In rapid-release environments, manual regression cannot keep pace with the change rate. Lack of automation makes regression testing a bottleneck or causes it to be skipped.
Class Activity
- Bug fix: Course registration now correctly prevents students from registering for more than 6 courses per semester.
- New feature: A "dark mode" toggle has been added to the UI settings page.
- Classify each change as the trigger for progressive testing, regressive testing, or both. Justify your answer.
- For the bug fix (change 1), identify tests that satisfy each of the 3 regression objectives.
- List 3 modules (other than Course Registration) where side-effect regression tests should be considered, and explain why each is at risk.
- What would you include in a regression test baseline for this system?
- 2 marks: Correct classification of progressive vs regressive with justification.
- 3 marks: Regression tests correctly mapped to all 3 objectives for change 1.
- 3 marks: Reasonable risk justification for 3 side-effect modules.
- 2 marks: Appropriate regression baseline definition.
Exit Ticket
- In one sentence, state the formal problem that regression testing addresses (use the P, P′, T formulation).
- What is the difference between retesting and regression testing?
- Name the three objectives of regression testing and give a one-line description of each.
- Give two real-world maintenance scenarios (one corrective, one adaptive) that would trigger a regression test cycle.
Summary & Assignment
Regression testing is the safety net that ensures software quality does not degrade as a system evolves. It is triggered by any change — bug fix, new feature, refactor, or environment update — and serves three core objectives: confirm the fix, find related bugs, and check side effects. The fundamental challenge is that re-running the entire test suite after every change is impractical at scale.

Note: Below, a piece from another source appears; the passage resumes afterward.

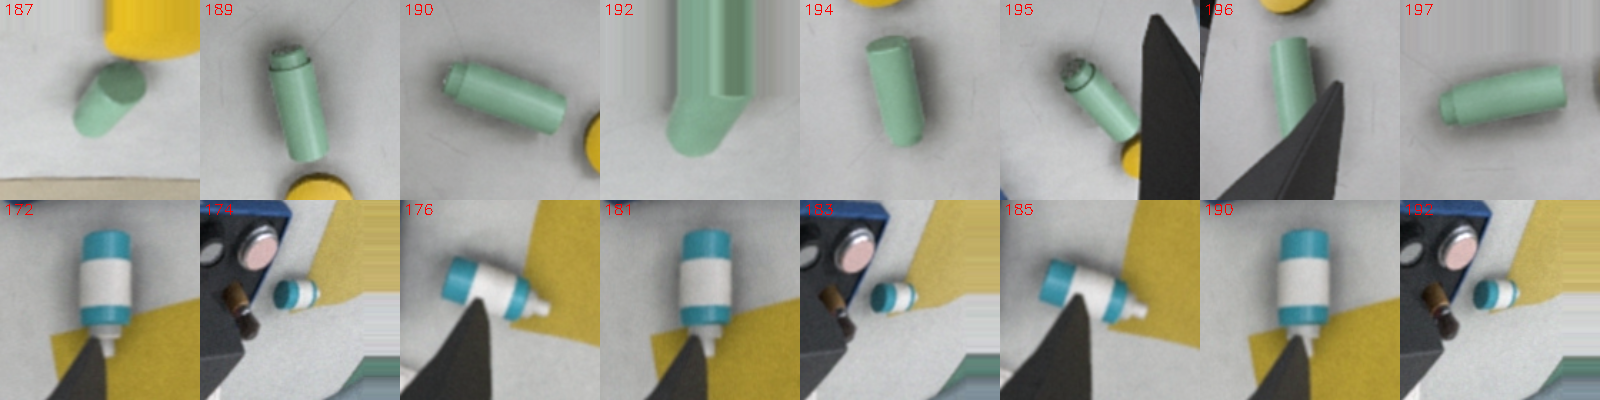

- Regression testing is a maintenance activity, not a one-off event.
- Progressive testing verifies new code; regressive testing protects existing code.
- Three objectives: verify fix, find related bugs, check side effects.
- The regression testing problem (P, P′, T) motivates the need for selection, prioritization, and reduction strategies.
- For your mini-project, identify the last code change made (bug fix or new feature) and map it to one of the four maintenance types.
- Design a regression test plan for that change addressing all three regression objectives. List at least 8 test cases (IDs and descriptions).
- Identify which modules in your system are most at risk of side-effect regression for that change, and justify your answer using the concept of shared code paths or shared data.